The last few moments before the curtains open at a live theatre performance are exciting no matter which side of the curtain you are on. Anticipation fills the air and you know you are about to be a part of something special.

Westman audiences can be a part of that something special when Strathclair Drama Club presents My Fair Lady April 20-25 at 7:30 p.m. each evening.

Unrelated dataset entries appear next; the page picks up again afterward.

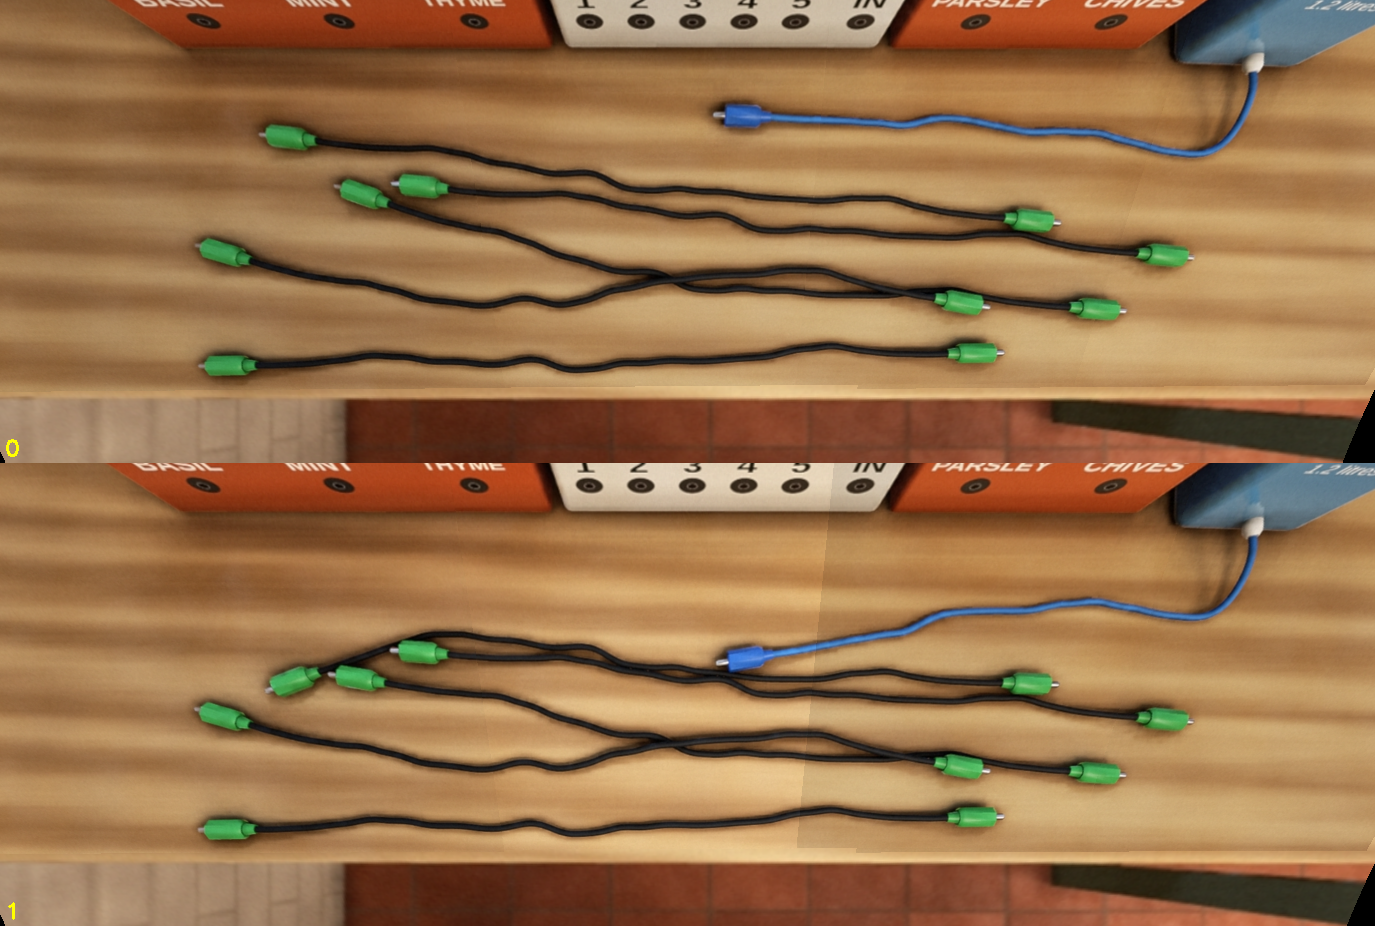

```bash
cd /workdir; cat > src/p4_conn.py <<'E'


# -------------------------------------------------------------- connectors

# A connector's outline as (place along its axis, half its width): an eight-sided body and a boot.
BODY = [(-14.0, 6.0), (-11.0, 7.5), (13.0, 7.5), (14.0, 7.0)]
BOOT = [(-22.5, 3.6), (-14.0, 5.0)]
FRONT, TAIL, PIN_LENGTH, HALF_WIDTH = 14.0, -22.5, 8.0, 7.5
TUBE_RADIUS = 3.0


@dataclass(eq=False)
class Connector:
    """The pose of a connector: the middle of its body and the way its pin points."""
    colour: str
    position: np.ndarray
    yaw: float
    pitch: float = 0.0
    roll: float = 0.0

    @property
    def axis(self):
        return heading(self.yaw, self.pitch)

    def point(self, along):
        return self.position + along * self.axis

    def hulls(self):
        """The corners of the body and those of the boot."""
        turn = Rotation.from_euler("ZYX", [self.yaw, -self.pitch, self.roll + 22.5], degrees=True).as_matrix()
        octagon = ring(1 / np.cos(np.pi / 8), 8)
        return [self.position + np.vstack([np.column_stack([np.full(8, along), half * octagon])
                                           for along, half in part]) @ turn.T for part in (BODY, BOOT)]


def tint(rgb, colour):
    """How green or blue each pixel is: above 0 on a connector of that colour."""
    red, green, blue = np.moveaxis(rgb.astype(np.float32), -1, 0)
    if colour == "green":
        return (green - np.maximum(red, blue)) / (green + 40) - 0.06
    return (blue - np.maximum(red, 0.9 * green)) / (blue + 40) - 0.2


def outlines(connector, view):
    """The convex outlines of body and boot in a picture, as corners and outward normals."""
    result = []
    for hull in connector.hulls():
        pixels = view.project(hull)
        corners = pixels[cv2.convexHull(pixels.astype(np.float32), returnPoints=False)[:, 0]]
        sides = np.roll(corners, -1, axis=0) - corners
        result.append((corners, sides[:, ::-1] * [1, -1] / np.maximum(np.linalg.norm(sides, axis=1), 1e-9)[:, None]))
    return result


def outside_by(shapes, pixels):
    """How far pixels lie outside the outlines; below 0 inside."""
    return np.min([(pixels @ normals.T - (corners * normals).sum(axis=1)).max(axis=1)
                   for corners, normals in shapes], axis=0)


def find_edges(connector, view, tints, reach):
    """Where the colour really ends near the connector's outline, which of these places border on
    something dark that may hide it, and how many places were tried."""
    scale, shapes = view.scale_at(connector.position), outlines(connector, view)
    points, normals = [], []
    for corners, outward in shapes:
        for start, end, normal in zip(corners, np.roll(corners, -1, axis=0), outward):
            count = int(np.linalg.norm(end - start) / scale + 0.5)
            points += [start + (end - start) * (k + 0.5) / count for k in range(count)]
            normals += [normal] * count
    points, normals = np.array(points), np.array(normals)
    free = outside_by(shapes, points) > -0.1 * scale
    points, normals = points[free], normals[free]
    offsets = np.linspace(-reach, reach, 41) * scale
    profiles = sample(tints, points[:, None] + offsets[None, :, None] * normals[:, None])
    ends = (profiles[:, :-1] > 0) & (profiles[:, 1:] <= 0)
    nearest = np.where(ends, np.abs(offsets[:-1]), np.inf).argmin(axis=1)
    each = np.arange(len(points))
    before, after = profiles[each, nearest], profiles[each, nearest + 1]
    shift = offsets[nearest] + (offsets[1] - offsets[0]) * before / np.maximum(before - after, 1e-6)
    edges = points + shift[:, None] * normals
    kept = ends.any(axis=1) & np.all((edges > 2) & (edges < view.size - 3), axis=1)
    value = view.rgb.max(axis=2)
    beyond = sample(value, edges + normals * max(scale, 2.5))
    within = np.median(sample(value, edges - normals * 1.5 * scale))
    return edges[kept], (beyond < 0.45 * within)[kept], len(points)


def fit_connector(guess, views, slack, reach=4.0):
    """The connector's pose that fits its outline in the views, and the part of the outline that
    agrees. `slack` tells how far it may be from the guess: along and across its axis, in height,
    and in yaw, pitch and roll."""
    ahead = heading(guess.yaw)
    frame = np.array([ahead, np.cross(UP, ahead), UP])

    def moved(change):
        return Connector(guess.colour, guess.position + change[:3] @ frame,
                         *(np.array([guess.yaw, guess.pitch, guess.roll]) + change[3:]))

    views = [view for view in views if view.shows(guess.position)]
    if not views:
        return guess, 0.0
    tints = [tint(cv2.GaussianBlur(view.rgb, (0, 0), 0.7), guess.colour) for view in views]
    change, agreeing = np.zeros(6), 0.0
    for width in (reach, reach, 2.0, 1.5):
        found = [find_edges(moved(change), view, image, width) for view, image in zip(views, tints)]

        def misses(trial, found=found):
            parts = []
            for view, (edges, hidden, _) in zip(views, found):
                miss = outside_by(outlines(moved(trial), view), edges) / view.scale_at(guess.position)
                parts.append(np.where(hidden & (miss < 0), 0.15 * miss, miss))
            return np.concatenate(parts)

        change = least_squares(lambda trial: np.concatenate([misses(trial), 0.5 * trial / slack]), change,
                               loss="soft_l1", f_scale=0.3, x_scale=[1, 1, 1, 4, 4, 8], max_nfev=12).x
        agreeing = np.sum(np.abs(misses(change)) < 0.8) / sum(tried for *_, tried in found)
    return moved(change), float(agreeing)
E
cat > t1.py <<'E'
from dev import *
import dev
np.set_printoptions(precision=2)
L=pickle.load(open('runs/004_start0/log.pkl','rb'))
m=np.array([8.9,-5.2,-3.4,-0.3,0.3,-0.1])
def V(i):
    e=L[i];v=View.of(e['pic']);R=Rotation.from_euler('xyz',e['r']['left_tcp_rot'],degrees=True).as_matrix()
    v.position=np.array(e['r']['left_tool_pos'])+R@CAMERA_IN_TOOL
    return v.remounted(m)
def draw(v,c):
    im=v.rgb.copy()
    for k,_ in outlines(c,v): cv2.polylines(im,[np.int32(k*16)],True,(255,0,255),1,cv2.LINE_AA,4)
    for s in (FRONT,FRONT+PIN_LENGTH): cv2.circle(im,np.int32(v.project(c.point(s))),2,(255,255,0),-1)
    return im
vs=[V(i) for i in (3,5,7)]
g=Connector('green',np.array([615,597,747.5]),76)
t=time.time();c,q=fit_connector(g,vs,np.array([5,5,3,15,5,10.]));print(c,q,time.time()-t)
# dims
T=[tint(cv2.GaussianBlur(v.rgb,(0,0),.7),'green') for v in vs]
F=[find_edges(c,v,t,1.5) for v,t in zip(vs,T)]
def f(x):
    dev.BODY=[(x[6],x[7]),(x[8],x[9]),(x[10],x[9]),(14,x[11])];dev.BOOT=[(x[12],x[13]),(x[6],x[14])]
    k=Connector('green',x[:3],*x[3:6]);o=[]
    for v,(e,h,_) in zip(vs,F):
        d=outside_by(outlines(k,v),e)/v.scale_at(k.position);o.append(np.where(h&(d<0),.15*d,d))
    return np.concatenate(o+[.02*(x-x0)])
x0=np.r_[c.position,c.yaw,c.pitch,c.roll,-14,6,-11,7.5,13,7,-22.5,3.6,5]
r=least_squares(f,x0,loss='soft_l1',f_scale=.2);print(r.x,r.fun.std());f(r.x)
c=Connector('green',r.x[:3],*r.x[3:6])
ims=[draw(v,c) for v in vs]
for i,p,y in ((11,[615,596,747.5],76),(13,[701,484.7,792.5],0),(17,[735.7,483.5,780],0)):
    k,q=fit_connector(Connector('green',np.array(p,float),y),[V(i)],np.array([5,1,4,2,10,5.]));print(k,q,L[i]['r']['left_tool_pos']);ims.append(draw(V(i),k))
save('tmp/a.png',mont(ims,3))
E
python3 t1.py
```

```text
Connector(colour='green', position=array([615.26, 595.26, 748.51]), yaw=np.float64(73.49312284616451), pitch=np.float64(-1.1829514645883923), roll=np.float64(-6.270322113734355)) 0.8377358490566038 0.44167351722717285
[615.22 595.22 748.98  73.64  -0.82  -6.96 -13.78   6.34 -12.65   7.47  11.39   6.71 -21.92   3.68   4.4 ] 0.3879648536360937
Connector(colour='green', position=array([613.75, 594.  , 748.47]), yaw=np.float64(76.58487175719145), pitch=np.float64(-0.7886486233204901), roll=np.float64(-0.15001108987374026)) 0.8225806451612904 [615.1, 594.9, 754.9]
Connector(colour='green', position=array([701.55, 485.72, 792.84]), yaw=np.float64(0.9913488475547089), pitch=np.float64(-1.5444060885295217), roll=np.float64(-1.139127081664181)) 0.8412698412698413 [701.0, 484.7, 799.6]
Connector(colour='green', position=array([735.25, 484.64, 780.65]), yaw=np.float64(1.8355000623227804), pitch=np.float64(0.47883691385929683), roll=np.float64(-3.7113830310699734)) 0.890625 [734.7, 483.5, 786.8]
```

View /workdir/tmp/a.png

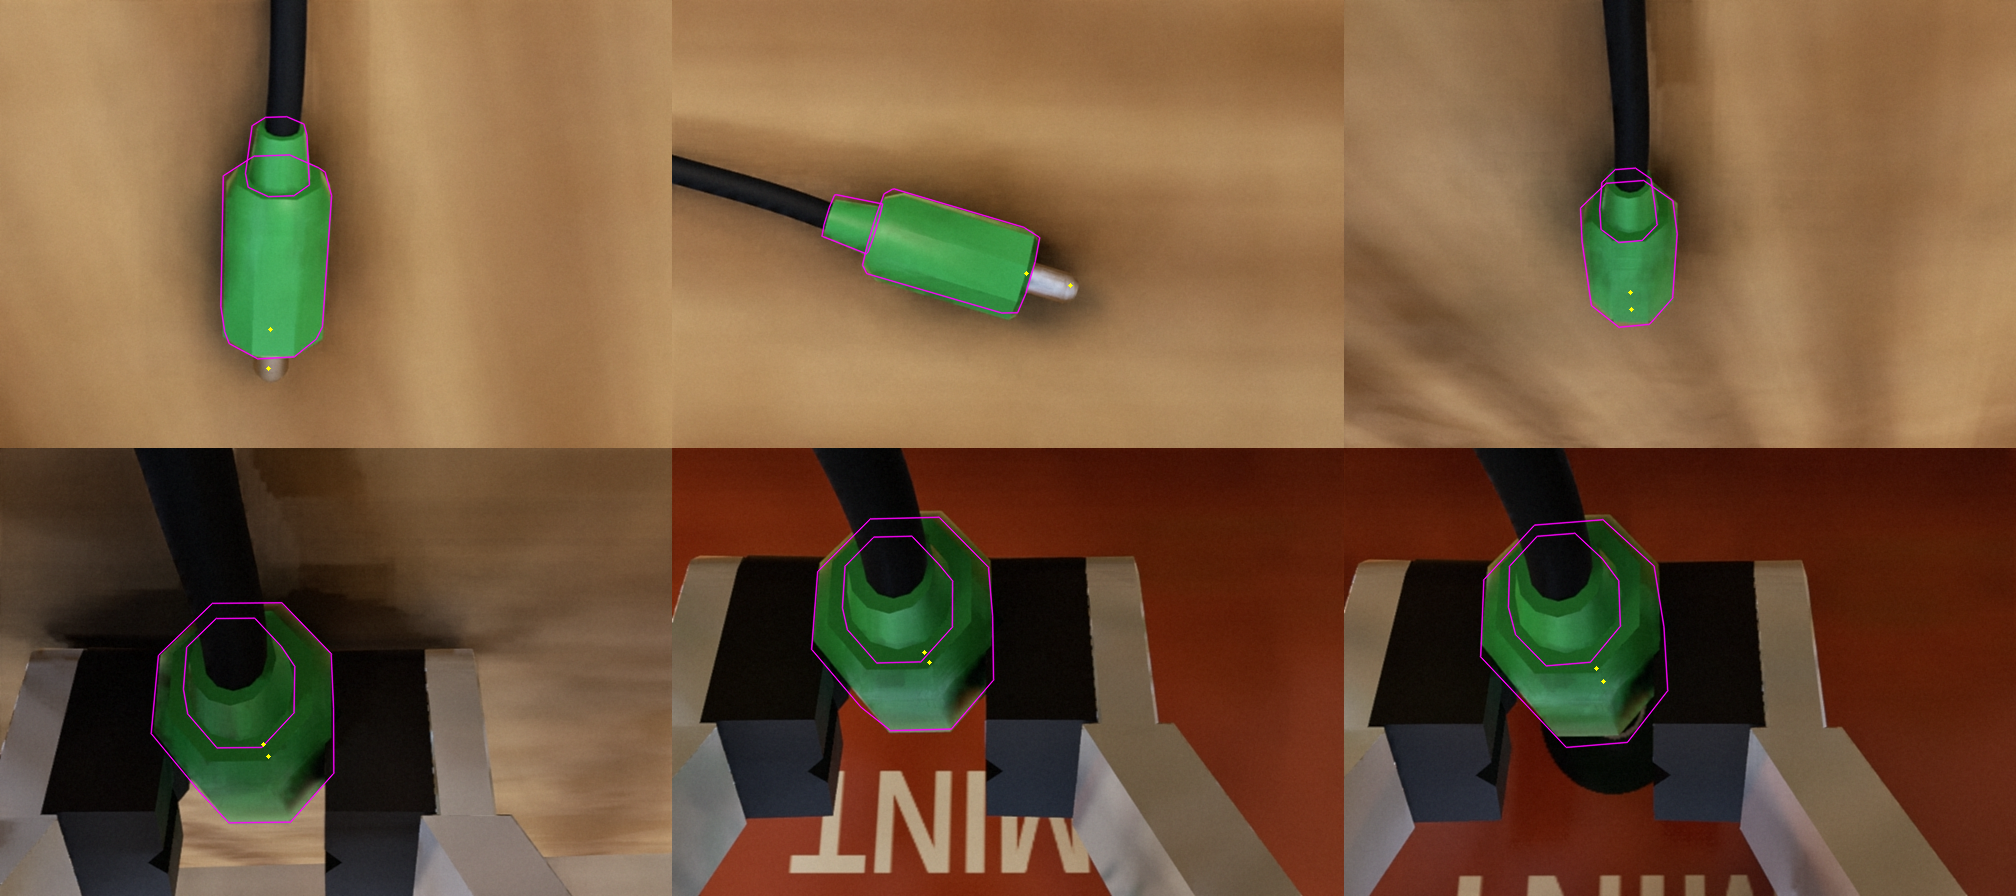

It's a fun and inexpensive night out with friends or family, as main floor seats are $15, and balcony seats are $10.Tickets for this musical went on sale on Saturday, March 28 and at day’s end nearly 13 per cent of seats were still vacant.

As of press time (March 31) there were still floor seats available for every single night. To purchase your ticket, you may do so in person or over the phone (204-365-2436). The box office is open weekdays 10 a.m. until noon until April 17.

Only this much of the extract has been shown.